Fantastic Trains
Page 25
So, this was it. This was what would save her country? Yet, even as she held it, she knew there was more to it. She turned slowly, and he was there.
He stood in the middle of the room, his black soldier’s cloak rustling in a wind that wasn’t there. Around him, wolves made of the rotting, black ice of spring crowded around his feet. The old man stared at her. Not accusing. Not eager. He simply waited. The wolves sat on their haunches, expectant.
She stood before the throne beneath the mountain and put the Horn to her lips.
And blew.
The sound boomed through the cavernous palace. Rang off the icicles in the passage beyond like a chiming band of the Moscow Concert Hall. The wolves sat up straighter. The rotting ice of their forms grew more solid. Clearer until they shone like the finest diamonds, the bared fangs quivering with eagerness. Anya drew back her lips, gasped, her throat raw with the cold like she’d swallowed razor blades.
She blew it again.
The sound boomed past the mountain and into the valley. She saw it reach out, swirling the snow and wind. She saw more men in thick gray coats and helmets fighting through the snows stop and listen. The wind picked up, rustling their thick winter garb, biting them with the bitterest cold. They screamed, shielding themselves, hunkering down as the buffeting winds ripped through them.
Anya gasped; her mouth hot with the bloody iron taste. She blew again.
The long note rang deep. The wolves of ice lifted their muzzles and howled with it. The old man touched his sword and drew it. He turned and left the space beneath the mountain. The wolves carried past him, running with the wind that raced out before them, carrying them beyond the frozen shapes of the men in gray, flesh blackened, frost crusting them, and arms raised like statues in torment.

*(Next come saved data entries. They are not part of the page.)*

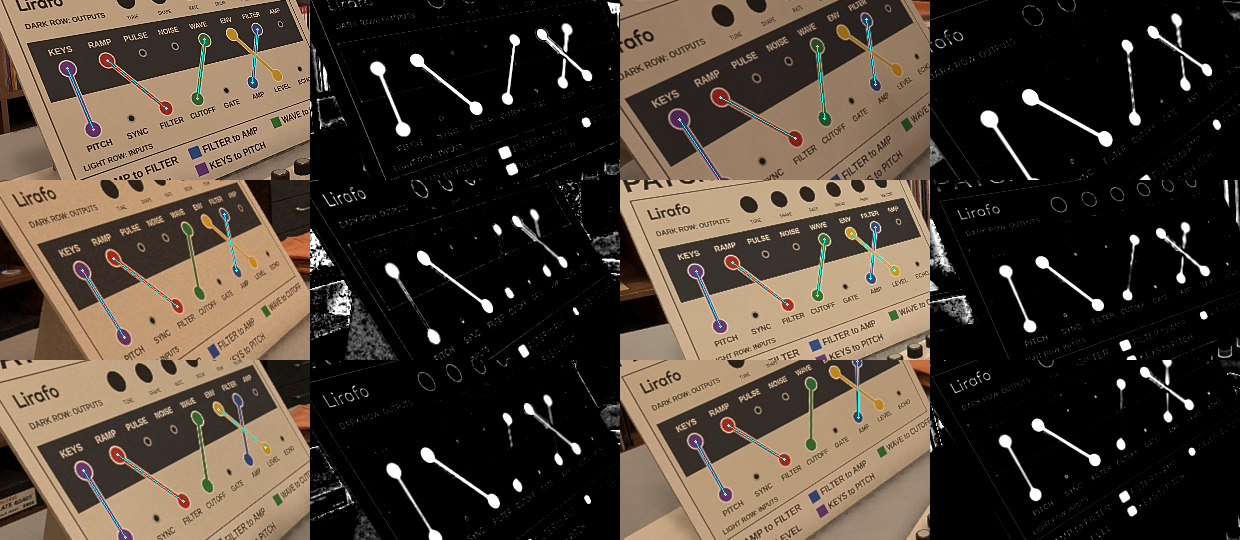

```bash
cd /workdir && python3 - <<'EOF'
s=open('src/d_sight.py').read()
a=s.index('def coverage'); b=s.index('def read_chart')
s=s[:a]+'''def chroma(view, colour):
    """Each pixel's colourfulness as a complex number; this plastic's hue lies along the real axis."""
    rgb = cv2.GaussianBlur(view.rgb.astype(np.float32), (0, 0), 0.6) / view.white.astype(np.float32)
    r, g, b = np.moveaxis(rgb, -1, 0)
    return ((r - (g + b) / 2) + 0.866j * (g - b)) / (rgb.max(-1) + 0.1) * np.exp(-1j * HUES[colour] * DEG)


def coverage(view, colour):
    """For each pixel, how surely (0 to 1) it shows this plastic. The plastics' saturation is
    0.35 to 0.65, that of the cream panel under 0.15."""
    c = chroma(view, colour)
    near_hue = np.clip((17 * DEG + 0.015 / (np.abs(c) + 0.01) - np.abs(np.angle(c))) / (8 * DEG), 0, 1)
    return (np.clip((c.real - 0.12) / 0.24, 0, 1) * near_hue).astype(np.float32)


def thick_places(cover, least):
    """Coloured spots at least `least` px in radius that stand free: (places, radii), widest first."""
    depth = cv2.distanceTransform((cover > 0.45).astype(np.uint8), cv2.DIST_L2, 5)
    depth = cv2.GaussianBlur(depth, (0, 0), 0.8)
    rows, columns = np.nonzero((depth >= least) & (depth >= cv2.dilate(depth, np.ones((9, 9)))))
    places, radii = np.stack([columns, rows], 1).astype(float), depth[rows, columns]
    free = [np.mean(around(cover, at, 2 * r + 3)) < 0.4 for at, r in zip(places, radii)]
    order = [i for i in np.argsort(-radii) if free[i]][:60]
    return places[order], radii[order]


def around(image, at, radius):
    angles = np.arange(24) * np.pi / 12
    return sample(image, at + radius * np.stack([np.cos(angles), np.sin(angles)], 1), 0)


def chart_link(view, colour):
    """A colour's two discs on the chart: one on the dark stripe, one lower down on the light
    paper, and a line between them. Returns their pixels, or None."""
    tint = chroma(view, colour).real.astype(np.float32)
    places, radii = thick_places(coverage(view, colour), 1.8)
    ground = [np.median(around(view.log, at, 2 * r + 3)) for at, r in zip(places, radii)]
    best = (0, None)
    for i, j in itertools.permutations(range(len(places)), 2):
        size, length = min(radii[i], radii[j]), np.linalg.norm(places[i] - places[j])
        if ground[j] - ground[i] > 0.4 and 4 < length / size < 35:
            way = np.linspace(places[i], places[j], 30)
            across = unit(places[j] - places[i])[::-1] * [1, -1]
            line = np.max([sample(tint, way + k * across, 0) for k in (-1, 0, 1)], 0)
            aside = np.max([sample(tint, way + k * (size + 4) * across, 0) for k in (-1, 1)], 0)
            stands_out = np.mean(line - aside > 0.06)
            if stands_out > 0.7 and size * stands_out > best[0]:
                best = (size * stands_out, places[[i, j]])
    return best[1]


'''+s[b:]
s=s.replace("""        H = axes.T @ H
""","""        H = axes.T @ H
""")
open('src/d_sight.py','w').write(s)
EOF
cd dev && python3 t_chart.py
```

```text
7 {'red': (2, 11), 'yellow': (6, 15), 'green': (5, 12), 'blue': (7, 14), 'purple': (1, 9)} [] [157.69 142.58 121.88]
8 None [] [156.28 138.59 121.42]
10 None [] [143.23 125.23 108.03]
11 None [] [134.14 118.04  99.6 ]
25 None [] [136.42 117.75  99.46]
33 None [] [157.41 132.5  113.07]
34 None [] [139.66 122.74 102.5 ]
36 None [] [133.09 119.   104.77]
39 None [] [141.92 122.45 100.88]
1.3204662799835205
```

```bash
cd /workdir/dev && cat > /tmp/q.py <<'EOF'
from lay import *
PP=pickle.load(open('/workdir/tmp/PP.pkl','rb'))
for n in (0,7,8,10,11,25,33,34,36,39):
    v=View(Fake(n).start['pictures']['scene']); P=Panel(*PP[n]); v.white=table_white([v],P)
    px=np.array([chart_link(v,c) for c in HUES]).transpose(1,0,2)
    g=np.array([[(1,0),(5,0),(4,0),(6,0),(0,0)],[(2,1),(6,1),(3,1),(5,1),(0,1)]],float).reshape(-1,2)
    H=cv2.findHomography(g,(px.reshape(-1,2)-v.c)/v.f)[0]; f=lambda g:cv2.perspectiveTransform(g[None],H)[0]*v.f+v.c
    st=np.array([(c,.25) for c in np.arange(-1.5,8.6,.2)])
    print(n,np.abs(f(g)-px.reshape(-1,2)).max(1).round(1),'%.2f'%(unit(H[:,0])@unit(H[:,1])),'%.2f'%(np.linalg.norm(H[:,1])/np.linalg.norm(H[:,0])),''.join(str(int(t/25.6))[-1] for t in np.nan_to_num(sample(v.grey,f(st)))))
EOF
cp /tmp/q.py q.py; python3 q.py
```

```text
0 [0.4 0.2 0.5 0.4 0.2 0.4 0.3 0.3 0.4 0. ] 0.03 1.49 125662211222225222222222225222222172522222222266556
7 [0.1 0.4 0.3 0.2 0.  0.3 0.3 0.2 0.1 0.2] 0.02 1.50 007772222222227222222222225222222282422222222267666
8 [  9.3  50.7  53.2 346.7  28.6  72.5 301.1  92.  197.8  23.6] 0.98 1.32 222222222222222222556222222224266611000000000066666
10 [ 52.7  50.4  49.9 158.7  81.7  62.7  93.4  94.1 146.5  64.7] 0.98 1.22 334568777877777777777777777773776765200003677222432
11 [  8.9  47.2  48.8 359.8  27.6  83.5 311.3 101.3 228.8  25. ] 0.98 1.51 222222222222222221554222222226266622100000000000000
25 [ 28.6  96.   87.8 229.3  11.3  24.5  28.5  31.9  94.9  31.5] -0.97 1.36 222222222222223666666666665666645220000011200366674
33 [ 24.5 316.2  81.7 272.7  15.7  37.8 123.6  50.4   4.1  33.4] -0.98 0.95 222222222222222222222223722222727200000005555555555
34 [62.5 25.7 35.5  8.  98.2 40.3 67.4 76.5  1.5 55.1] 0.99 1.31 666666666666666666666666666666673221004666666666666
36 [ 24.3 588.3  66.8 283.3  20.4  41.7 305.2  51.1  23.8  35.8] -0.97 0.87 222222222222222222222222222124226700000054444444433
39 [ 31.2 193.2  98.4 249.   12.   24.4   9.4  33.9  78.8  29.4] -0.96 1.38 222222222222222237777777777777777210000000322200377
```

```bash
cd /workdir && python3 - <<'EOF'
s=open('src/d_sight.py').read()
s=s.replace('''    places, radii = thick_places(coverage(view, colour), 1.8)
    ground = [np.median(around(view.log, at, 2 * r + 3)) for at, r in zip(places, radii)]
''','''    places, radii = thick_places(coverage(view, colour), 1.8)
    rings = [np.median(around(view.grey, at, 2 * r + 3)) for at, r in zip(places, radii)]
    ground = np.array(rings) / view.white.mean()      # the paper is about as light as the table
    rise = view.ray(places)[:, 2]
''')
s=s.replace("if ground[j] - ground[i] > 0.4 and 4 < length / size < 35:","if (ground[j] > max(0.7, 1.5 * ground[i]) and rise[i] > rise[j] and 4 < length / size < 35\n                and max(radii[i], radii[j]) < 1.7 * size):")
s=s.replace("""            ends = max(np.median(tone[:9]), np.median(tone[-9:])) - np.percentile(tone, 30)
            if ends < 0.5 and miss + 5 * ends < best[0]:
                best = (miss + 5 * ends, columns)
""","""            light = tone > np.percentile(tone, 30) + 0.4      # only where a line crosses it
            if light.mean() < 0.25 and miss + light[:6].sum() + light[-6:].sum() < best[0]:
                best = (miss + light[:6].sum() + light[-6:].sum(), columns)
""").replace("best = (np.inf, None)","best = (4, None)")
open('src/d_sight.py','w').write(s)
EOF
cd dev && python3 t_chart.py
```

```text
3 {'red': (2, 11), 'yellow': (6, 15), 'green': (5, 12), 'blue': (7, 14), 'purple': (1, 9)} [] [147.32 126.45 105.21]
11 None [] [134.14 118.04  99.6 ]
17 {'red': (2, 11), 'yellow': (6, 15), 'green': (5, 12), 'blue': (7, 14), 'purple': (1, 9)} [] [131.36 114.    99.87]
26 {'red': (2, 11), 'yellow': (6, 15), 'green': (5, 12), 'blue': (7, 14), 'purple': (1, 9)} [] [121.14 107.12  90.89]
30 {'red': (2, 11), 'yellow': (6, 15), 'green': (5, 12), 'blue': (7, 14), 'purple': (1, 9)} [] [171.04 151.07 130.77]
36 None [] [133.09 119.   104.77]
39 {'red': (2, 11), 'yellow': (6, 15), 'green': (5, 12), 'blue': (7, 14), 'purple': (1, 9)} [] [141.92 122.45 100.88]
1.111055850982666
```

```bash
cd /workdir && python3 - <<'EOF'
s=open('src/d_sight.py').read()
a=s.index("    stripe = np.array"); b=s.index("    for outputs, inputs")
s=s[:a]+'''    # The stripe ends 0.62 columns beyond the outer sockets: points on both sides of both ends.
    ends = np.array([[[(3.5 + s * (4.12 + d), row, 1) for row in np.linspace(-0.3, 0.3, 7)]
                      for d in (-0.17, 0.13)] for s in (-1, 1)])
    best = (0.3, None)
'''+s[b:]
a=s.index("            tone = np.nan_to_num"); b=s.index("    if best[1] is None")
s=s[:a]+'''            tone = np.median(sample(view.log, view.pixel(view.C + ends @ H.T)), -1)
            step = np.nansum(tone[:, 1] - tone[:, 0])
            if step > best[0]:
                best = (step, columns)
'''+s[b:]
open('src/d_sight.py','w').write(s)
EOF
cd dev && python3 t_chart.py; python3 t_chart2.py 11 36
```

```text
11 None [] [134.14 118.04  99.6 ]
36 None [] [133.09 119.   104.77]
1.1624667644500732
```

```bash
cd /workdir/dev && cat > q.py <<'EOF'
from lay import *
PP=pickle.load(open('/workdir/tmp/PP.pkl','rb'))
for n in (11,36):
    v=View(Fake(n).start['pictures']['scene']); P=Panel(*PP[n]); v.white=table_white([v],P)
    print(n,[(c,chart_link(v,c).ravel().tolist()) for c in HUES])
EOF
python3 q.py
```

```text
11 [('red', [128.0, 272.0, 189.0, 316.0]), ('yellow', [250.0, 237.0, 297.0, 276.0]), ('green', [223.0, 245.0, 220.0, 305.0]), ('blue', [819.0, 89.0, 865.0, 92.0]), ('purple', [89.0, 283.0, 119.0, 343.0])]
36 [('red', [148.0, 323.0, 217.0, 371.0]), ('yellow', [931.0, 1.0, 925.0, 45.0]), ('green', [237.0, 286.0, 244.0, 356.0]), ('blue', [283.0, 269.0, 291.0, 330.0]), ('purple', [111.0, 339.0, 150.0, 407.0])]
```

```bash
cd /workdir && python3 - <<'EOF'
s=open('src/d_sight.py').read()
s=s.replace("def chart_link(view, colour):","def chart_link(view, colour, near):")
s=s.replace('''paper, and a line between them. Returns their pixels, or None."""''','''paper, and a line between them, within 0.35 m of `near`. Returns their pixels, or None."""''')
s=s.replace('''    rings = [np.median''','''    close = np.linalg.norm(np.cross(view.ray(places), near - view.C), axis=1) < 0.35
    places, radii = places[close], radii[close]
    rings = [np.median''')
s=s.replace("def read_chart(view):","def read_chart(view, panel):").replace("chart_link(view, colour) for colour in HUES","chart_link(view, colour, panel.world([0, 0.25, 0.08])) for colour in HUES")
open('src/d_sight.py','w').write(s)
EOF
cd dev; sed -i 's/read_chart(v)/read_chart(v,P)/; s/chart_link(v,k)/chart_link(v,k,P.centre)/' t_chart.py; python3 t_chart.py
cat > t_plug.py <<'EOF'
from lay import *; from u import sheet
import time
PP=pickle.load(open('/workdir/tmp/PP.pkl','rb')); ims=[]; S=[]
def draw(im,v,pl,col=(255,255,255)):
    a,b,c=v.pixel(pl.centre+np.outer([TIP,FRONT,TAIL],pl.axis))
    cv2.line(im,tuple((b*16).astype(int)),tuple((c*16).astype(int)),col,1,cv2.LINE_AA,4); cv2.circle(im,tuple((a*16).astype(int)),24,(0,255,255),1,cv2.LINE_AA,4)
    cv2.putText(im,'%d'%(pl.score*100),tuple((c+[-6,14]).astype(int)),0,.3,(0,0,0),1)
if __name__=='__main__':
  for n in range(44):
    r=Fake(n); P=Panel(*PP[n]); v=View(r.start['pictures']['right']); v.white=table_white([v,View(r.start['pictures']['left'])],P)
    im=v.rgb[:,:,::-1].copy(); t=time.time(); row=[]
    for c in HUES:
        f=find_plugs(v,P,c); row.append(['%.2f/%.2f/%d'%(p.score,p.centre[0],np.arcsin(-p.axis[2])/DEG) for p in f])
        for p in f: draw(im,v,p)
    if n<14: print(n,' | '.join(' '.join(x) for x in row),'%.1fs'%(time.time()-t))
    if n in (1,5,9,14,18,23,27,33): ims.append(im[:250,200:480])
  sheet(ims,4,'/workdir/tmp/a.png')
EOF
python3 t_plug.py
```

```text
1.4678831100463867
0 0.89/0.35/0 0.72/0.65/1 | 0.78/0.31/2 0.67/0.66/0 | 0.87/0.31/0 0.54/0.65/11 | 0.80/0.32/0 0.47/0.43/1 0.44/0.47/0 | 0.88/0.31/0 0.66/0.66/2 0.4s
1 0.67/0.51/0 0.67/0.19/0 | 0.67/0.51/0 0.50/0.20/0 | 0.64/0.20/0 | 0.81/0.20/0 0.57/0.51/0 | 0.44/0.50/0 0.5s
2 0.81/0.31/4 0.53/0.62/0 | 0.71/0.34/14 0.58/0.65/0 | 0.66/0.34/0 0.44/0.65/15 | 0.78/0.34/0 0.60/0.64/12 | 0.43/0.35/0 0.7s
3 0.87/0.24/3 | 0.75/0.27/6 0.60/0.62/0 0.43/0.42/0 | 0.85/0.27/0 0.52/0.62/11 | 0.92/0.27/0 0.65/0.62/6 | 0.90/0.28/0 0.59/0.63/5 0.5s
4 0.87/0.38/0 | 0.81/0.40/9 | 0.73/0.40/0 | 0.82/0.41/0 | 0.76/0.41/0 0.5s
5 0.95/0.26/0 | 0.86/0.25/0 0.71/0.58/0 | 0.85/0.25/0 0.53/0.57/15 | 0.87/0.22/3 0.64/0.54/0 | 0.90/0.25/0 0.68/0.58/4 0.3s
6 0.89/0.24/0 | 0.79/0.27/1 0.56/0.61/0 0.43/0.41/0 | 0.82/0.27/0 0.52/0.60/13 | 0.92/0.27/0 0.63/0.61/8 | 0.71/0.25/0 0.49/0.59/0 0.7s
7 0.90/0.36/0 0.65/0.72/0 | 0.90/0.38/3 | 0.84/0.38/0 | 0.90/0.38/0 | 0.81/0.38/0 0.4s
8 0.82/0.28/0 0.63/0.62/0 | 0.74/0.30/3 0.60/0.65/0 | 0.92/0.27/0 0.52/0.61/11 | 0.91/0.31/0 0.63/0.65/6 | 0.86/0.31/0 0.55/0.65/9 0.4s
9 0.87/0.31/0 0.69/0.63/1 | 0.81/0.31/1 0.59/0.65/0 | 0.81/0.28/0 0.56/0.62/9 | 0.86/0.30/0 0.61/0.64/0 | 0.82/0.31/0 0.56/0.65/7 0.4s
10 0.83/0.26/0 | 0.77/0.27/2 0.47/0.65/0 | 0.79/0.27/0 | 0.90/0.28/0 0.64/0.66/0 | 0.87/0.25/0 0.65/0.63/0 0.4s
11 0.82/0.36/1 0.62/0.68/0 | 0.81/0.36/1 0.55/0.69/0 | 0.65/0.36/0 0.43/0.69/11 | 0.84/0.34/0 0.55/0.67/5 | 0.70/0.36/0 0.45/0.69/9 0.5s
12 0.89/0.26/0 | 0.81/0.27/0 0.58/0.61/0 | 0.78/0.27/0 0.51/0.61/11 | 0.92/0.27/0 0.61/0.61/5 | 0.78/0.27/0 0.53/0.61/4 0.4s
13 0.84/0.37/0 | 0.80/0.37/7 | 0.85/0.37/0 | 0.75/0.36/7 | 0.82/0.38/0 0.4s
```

The wolves surged past, rising into the air. The wind in the valley churned with them, ripping the snow from the trees into a column of ice.
Anya took her lips from the horn. Breathed in.
And blew once more.
The Russian Winter surged from the valley, spreading across the country. Rivers cracked as they froze. Men and women hunched in their homes and huddled near stoves. She saw them all. Saw the stormy winter clouds race in every direction. North and south and east and west. The winds howled with the voice of wolves. And above them all came the thundering roar of the Horn.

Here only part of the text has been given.